SYN flood. Un attacco viene compiuto da un utente malevolo che invia diversi pacchetti ma non ritorna il segnale "ACK" al server. Le connessioni sono perciò stabilite solo in parte e utilizzano risorse del server. L'utente che vorrebbe legittimamente connettersi al server, non riesce dal momento che il server rifiuta di aprire una nuova connessione, realizzando così un attacco denial of service.

Il SYN flood è un attacco di tipo denial of service nel quale un utente malevolo invia una serie di richieste SYN verso il sistema oggetto dell'attacco.

Quando un client cerca di iniziare una connessione TCP verso un server, il client e il server scambiano una serie di messaggi che di norma è così articolata:

  1. Il client richiede una connessione inviando un messaggio SYN (synchronize) al server.
  2. Il server acknowledges, cioè risponde a tale richiesta inviando un messaggio SYN-ACK indietro al client, che infine,
  3. Risponde con un ACK e la connessione è stabilita.

Tale processo è chiamato TCP three-way handshake e costituisce il fondamento per ogni connessione stabilita utilizzando i protocolli TCP/IP.

Si tratta di un attacco ben noto, che non è generalmente efficace contro le reti moderne.
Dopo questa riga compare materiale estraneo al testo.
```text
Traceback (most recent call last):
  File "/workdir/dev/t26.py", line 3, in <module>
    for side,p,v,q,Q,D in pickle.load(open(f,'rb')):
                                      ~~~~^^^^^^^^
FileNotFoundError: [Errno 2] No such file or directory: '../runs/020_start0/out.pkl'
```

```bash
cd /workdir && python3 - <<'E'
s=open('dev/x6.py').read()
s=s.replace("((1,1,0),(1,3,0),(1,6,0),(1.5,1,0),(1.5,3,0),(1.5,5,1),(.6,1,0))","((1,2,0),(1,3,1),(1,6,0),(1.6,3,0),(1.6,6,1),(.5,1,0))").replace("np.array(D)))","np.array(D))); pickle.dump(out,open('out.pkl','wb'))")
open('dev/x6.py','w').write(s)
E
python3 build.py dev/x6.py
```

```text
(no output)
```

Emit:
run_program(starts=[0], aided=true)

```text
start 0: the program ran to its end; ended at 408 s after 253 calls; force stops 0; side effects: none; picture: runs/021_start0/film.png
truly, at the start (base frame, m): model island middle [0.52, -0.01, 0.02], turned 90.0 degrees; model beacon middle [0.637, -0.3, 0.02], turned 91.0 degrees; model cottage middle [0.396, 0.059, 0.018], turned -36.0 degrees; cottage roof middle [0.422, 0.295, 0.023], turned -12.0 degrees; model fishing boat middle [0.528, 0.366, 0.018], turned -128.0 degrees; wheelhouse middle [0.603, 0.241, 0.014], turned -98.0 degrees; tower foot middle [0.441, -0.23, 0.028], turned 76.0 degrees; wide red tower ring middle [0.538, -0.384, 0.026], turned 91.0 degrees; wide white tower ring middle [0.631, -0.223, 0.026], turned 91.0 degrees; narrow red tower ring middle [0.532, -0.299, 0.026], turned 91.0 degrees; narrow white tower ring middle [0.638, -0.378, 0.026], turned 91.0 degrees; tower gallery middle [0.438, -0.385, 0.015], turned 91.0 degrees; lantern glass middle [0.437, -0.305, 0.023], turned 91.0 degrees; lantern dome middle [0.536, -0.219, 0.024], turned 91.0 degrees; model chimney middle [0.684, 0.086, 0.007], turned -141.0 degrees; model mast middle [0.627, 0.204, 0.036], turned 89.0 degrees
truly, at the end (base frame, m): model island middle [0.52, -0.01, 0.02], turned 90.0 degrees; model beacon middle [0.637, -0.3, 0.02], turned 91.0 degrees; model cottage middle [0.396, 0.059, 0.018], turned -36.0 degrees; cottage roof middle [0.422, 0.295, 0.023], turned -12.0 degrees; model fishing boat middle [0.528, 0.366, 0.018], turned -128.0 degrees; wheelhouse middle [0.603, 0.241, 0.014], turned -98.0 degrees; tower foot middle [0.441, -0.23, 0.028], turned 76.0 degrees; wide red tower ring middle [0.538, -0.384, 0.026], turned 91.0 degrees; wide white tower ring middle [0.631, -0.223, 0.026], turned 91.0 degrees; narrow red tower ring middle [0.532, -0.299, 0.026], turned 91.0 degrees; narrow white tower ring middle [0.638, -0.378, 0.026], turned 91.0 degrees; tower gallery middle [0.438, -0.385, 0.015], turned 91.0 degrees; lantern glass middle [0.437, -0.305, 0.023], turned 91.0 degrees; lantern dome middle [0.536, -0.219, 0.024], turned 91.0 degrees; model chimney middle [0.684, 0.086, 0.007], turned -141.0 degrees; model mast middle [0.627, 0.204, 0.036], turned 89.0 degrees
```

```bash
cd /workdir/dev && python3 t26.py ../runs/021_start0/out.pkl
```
Funziona se un server alloca delle risorse dopo aver ricevuto un SYN, ma prima di aver ricevuto un messaggio ACK.

Si possono impiegare due metodi per l'attacco. Un cliente malevolo può omettere di inviare il messaggio ACK finale. O, per mezzo di uno spoofing dell'Indirizzo IP sorgente nel messaggio SYN, il server invia il messaggio SYN-ACK all'indirizzo IP falsificato e non riceve di conseguenza il messaggio ACK. Nei due casi il server rimarrà in attesa del messaggio di ricevuta per un certo tempo, dal momento che la normale congestione della rete potrebbe essere la causa del messaggio ACK mancante.

Se dette connessioni stabilite solo in parte allocano risorse sul server, può essere possibile divorare per intero tali risorse con l'invio di un grande numero di messaggi SYN, un flooding appunto, verso il server. Una volta che le risorse per tali connessioni "mezze aperte" sono state interamente allocate, nessuna nuova connessione (sia essa legittima o meno) è più possibile, realizzando così un attacco denial of service. Alcuni sistemi possono presentare pesanti malfunzionamenti o persino andare in crash se le funzioni del sistema operativo non sono preservate da questo tipo di problema.

Tra le contromisure esistono i SYN cookies o la limitazione del numero di nuove connessioni da una singola sorgente per unità di tempo.